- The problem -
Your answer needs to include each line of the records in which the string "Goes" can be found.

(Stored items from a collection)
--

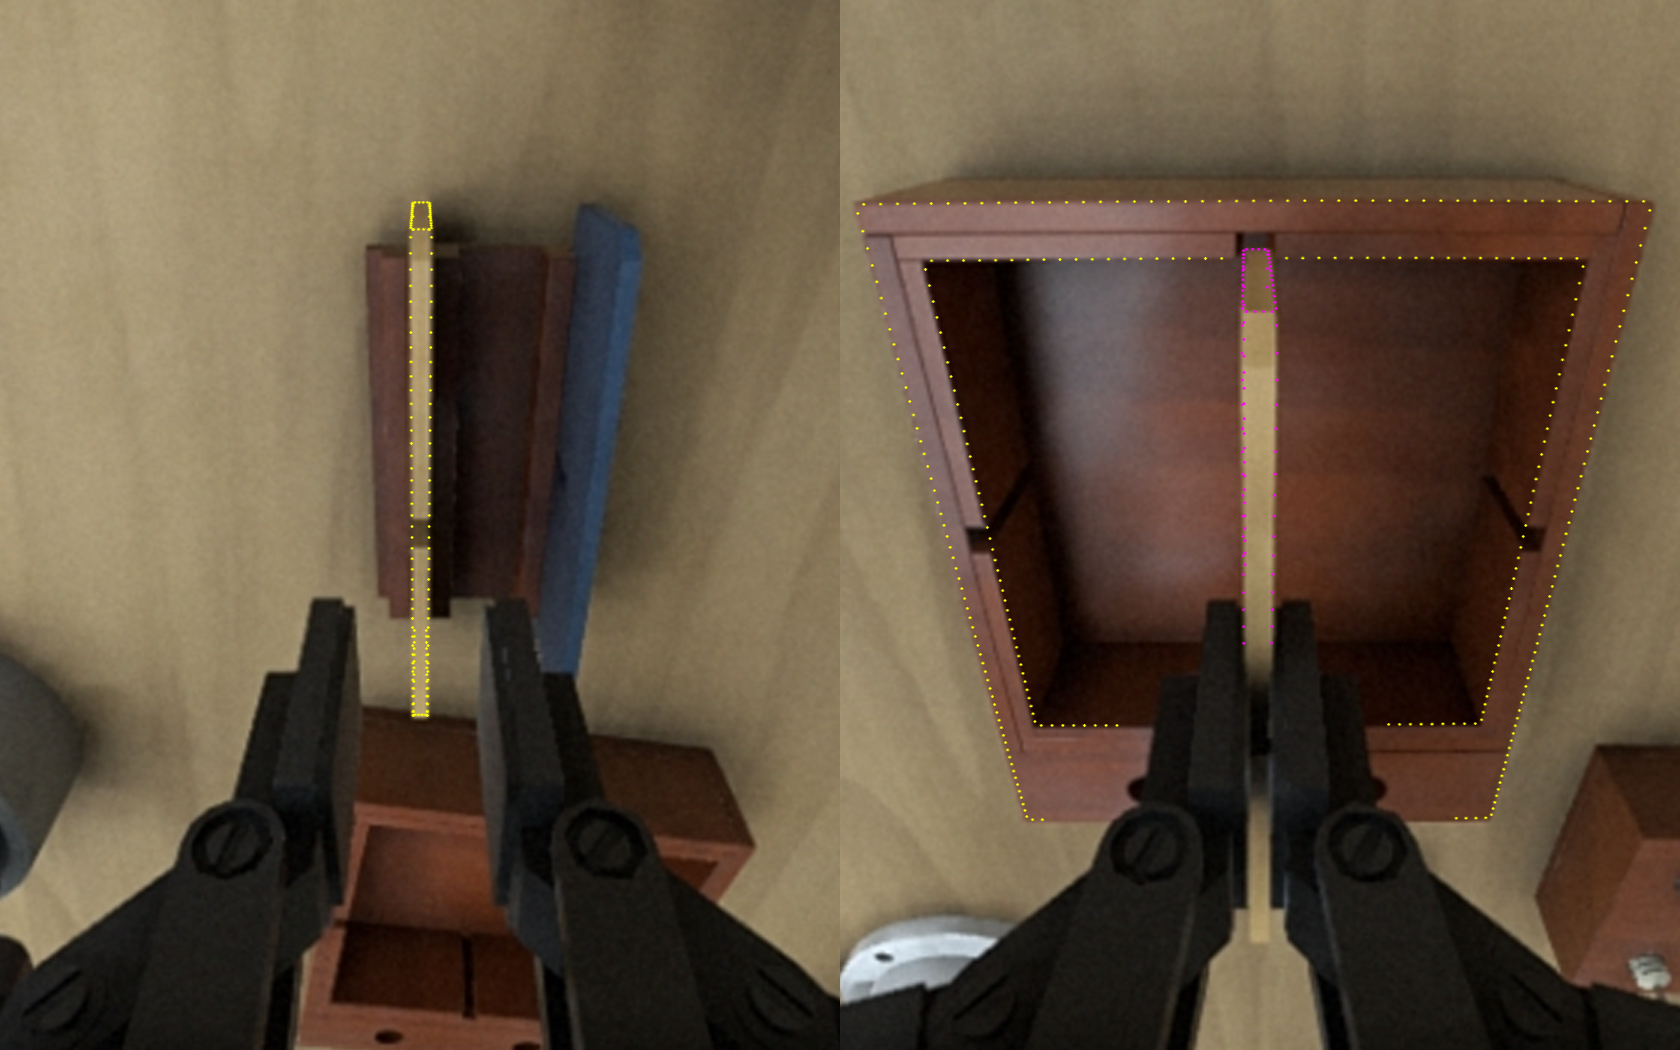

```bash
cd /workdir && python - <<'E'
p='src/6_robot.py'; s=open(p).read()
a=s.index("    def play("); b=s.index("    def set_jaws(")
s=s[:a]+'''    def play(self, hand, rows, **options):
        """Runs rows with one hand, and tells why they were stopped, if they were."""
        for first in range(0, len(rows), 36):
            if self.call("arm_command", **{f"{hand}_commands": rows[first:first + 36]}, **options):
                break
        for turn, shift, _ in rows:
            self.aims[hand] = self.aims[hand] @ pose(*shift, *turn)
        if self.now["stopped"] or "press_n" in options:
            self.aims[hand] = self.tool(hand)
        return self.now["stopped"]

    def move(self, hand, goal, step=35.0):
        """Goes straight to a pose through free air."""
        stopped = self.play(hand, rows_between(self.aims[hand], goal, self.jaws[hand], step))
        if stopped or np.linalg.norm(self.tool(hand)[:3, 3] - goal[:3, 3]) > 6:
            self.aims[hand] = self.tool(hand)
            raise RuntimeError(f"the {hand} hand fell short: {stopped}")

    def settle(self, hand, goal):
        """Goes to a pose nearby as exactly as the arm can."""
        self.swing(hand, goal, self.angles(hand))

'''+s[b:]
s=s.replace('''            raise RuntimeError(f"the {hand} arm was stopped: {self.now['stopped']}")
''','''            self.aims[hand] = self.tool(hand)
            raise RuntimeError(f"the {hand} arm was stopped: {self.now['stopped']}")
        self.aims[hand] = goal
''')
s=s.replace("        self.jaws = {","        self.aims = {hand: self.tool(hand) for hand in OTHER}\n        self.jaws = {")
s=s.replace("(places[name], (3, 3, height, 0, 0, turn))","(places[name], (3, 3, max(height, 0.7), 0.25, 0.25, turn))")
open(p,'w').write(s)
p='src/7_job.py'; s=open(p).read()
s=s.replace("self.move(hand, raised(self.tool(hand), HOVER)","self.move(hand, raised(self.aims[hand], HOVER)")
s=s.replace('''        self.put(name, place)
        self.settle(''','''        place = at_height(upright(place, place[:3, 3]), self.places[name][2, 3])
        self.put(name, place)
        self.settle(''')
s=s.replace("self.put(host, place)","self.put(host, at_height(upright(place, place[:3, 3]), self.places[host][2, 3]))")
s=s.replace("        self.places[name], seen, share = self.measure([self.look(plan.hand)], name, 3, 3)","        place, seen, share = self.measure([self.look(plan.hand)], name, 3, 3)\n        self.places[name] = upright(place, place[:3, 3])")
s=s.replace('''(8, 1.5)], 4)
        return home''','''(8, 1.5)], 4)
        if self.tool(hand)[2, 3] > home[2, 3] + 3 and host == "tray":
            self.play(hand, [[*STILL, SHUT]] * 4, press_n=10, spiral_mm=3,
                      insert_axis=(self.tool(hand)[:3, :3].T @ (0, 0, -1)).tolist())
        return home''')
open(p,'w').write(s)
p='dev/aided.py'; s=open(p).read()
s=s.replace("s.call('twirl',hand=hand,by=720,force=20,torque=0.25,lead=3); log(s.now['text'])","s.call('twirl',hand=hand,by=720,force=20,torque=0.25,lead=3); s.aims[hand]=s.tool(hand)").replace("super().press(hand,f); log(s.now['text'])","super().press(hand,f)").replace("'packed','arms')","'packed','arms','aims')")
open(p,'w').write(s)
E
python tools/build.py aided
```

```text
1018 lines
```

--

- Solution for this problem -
        """Goes straight to a pose through free air."""
        """Goes to a pose nearby as exactly as the arm can."""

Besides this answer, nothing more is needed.